The initiative to provide the “Active Management Area Recharge and Demand and Supply Dataset” to the public in an interactive tool began in 2008, not long after staff was tasked with compiling that dataset annually for various planning efforts in the State’s five Active Management Areas, or AMAs.

 

Water use in the AMAs

 

Originally, the datasets were developed as water-budget tools in Excel spreadsheets separated according to which of those five AMAs the water was stored in.

 

It quickly became apparent to ADWR staff, however, that to make all the data about these millions of acre-feet of stored water valuable to the public, the data needed to be stored in a single “container.”

That allowed users to find answers to more general questions.
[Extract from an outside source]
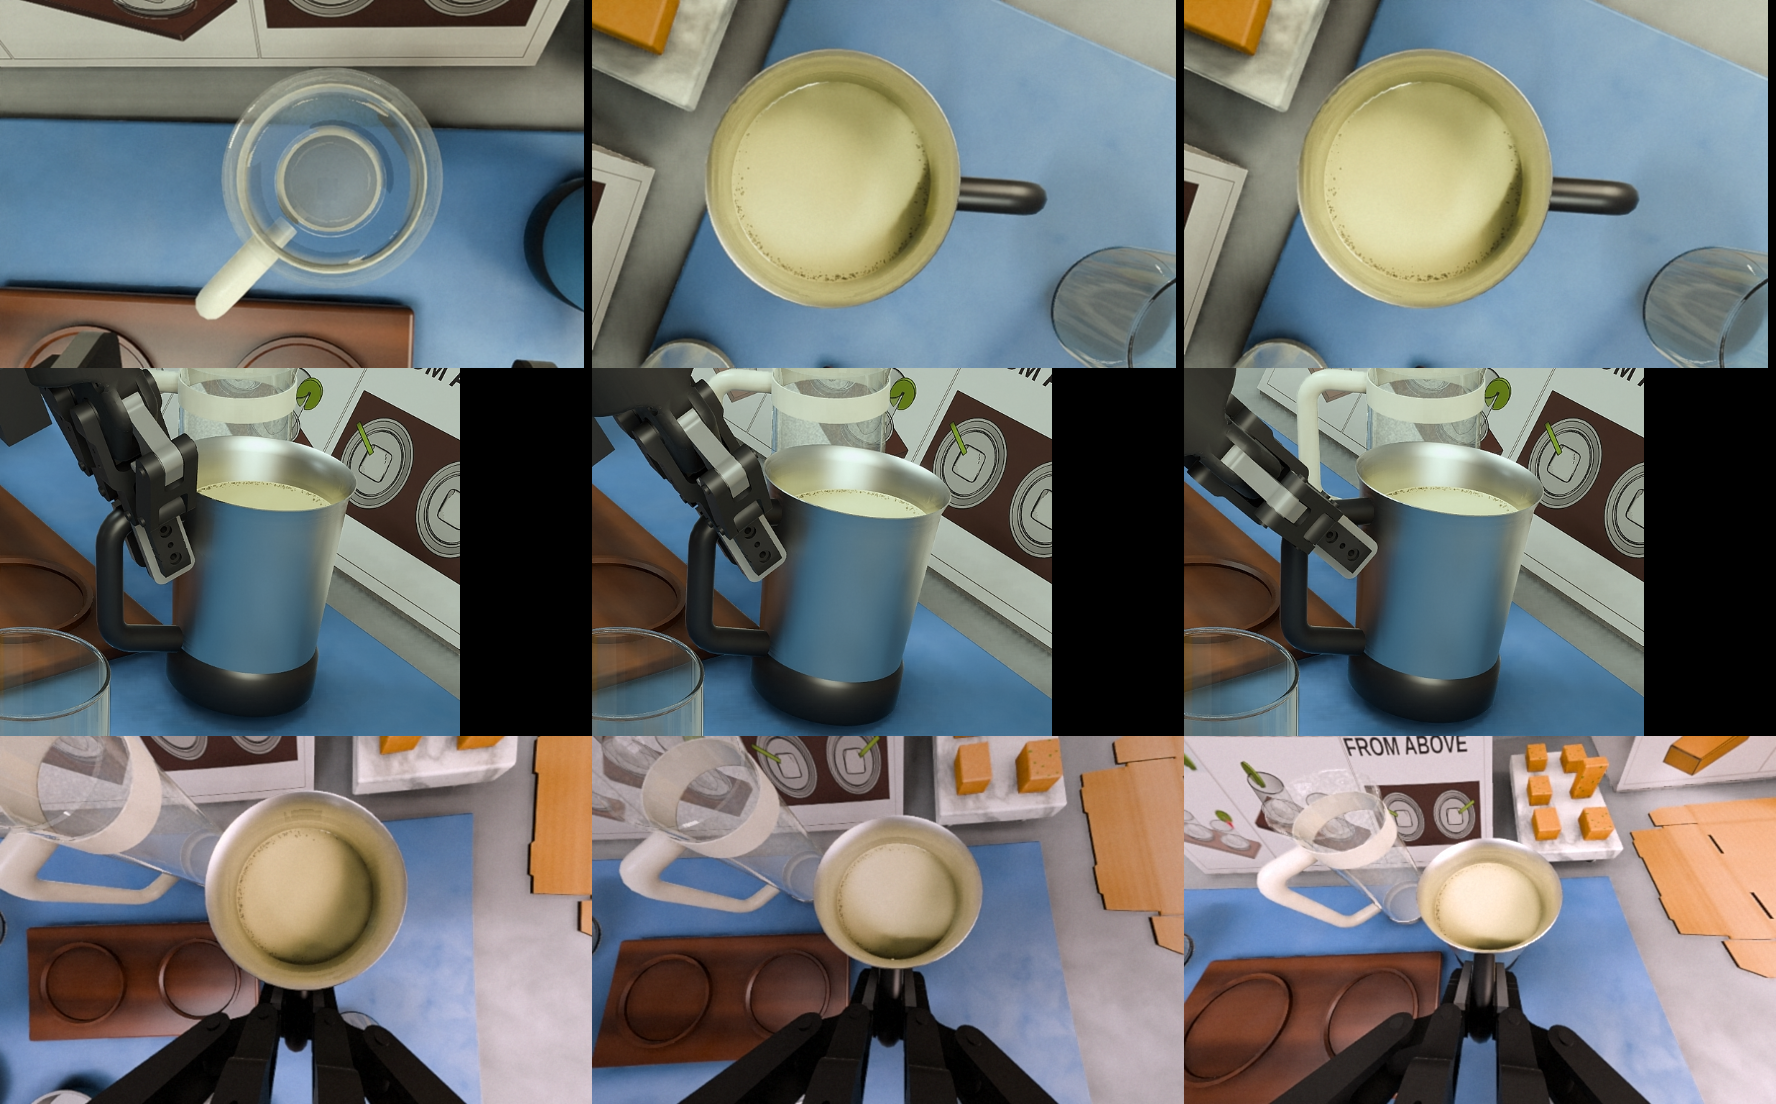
Like: “How much CAP was used by each of the sectors in all the AMAs in the last three years?” Or, “What was the total amount of reclaimed water used, or surface water?”

The sort of questions that the public may wish to have answered, in other words.

 

The combination of a substantial amount of accurate data combined with a power mechanism like Power BI for presenting it is making complex and dense datasets of information more accessible, transparent, and accurate than ever. And, as a result, more valuable to the general public.

And, for that reason, the Department of Water Resources is committed to making more and better uses for it.